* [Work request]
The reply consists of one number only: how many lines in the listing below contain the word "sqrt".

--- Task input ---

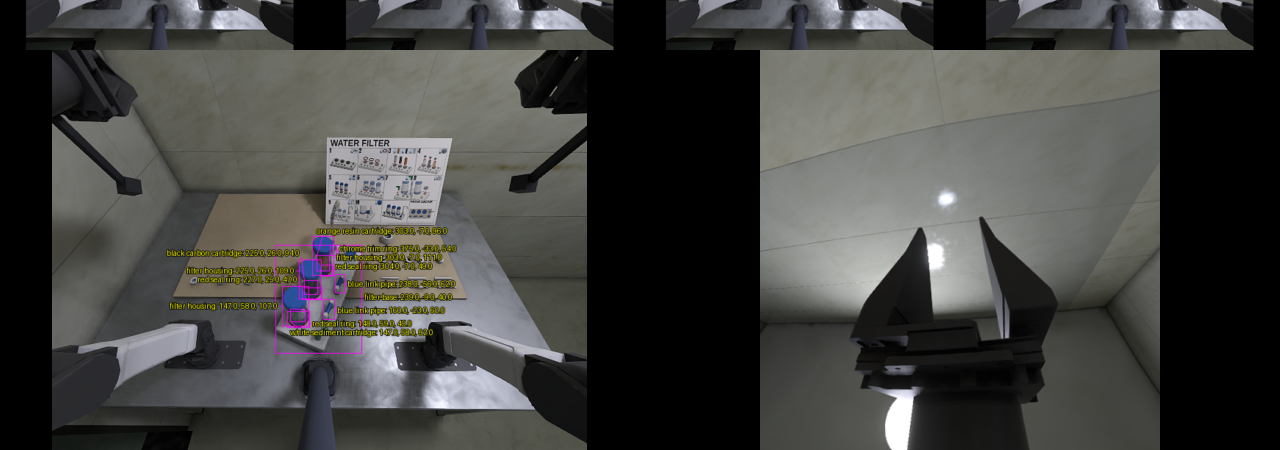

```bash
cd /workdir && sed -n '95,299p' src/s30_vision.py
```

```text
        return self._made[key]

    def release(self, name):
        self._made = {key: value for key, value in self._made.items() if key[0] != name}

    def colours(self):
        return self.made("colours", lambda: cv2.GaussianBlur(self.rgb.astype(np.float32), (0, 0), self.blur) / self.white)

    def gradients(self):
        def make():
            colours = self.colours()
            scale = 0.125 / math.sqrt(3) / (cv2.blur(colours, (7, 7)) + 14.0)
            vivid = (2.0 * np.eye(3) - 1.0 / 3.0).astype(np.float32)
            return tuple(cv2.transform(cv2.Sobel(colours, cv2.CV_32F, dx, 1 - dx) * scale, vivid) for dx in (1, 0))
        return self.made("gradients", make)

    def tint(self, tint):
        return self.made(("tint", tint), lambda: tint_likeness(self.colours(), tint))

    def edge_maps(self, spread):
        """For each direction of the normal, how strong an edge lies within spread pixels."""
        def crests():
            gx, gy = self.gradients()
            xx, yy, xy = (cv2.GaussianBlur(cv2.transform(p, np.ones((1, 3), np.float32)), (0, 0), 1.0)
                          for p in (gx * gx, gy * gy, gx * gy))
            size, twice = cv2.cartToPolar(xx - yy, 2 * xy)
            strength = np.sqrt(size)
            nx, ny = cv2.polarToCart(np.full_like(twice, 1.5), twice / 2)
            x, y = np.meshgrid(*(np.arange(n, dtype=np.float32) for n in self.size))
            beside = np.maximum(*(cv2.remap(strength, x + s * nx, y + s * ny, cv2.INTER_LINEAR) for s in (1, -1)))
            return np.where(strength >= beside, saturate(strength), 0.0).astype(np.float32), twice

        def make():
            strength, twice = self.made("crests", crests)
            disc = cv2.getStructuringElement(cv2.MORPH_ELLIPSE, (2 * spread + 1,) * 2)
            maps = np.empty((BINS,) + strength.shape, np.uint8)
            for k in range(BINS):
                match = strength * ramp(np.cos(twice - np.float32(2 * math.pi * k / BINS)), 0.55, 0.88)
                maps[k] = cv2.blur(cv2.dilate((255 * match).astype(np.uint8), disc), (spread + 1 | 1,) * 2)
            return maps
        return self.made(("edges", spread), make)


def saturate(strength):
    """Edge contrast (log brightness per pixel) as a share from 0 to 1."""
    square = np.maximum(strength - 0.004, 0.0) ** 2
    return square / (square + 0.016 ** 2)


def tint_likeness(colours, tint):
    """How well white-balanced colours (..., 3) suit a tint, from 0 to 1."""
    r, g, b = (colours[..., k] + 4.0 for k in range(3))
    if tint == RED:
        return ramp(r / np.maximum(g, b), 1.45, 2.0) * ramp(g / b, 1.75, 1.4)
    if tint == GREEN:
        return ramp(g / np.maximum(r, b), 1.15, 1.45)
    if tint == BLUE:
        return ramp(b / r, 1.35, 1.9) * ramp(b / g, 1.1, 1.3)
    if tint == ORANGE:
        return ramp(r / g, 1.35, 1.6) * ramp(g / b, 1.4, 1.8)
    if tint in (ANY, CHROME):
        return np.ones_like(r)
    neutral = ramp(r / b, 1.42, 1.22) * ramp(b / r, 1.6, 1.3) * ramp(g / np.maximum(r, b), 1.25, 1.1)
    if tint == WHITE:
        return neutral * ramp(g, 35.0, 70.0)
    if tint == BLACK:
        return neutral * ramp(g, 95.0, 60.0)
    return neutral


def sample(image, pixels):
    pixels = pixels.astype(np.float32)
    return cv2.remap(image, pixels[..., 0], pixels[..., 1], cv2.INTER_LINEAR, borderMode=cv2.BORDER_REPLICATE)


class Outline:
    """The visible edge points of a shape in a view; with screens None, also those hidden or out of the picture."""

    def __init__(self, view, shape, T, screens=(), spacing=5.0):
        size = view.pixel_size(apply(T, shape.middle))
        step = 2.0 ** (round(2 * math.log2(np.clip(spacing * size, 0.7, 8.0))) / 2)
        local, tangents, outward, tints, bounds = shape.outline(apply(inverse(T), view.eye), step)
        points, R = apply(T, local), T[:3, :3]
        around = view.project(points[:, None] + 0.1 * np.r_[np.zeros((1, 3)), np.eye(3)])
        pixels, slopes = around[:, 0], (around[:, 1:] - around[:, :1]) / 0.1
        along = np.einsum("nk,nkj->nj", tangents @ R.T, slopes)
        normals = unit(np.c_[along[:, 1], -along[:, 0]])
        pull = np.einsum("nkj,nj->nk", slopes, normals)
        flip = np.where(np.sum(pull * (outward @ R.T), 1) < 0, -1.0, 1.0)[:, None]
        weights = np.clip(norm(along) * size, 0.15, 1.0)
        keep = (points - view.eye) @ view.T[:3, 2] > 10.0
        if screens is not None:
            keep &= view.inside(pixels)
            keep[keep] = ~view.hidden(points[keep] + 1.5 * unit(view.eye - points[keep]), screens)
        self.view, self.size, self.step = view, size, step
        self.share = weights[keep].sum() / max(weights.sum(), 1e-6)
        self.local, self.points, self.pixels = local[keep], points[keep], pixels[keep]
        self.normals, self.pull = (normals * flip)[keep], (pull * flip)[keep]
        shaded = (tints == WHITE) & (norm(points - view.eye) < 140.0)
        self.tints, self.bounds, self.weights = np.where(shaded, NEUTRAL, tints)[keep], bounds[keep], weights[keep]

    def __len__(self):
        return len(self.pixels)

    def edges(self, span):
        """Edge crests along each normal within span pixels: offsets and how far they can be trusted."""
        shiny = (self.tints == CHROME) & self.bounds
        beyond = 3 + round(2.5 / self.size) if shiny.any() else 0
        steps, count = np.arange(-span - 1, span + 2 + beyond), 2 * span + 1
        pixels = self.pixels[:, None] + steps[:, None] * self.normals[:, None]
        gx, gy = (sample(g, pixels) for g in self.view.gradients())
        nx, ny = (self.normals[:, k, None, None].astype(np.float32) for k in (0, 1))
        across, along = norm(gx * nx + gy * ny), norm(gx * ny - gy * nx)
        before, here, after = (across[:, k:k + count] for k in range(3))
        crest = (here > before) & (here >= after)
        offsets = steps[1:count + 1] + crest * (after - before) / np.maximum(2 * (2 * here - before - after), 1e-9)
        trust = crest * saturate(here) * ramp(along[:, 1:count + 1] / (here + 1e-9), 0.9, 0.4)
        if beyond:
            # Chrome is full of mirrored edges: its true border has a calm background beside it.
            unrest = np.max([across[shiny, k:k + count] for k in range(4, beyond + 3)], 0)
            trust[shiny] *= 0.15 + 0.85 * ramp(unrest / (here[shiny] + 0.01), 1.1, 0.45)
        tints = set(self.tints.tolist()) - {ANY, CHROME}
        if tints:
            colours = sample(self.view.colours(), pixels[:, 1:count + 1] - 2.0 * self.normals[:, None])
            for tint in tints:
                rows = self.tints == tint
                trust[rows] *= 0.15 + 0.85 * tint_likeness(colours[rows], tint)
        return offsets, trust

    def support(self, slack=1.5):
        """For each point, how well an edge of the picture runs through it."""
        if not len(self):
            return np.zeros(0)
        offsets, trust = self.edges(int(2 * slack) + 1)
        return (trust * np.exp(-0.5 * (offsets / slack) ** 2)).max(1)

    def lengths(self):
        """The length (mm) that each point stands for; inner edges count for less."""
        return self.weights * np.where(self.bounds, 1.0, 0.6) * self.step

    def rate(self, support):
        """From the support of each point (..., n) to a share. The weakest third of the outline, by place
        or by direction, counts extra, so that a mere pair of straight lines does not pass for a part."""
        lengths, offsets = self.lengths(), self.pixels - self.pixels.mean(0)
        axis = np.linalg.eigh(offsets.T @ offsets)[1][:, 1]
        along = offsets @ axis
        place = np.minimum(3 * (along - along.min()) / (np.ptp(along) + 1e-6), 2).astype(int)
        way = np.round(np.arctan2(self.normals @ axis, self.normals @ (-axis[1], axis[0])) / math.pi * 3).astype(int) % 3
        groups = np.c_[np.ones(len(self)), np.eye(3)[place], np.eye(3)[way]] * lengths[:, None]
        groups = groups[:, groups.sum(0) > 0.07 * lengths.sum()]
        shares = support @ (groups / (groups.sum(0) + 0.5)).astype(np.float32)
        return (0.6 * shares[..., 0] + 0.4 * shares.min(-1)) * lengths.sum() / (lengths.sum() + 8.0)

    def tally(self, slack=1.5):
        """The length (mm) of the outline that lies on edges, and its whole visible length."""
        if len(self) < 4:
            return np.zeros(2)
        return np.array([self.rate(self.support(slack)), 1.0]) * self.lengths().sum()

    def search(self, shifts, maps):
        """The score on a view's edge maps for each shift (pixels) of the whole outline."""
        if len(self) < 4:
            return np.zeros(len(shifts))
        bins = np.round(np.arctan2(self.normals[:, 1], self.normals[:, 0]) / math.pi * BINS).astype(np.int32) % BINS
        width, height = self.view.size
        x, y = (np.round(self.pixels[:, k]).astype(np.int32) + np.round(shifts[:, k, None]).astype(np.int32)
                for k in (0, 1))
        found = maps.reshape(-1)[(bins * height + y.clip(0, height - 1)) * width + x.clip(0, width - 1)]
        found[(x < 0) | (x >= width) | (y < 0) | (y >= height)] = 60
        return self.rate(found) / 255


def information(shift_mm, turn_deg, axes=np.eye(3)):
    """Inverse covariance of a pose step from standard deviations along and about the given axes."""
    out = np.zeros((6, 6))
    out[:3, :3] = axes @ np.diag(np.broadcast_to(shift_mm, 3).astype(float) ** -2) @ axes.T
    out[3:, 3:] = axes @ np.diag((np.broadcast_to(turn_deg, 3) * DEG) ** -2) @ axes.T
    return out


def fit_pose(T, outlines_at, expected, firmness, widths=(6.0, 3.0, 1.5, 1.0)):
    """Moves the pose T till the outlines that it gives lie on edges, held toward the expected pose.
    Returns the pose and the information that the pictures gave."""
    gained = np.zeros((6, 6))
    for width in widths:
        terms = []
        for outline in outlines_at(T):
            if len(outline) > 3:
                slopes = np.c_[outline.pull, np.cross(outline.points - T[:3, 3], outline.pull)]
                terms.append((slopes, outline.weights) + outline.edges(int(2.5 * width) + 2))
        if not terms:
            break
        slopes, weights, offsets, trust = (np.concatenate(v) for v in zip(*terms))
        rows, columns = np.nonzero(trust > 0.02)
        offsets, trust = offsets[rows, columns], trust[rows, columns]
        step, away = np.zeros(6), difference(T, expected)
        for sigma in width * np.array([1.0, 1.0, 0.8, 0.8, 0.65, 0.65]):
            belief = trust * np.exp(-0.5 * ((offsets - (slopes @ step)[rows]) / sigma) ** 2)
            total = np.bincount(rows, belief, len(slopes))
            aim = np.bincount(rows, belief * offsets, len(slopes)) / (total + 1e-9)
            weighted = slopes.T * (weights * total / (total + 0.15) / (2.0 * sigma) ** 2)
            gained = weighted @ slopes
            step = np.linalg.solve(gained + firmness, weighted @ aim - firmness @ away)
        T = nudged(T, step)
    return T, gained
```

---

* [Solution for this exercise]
2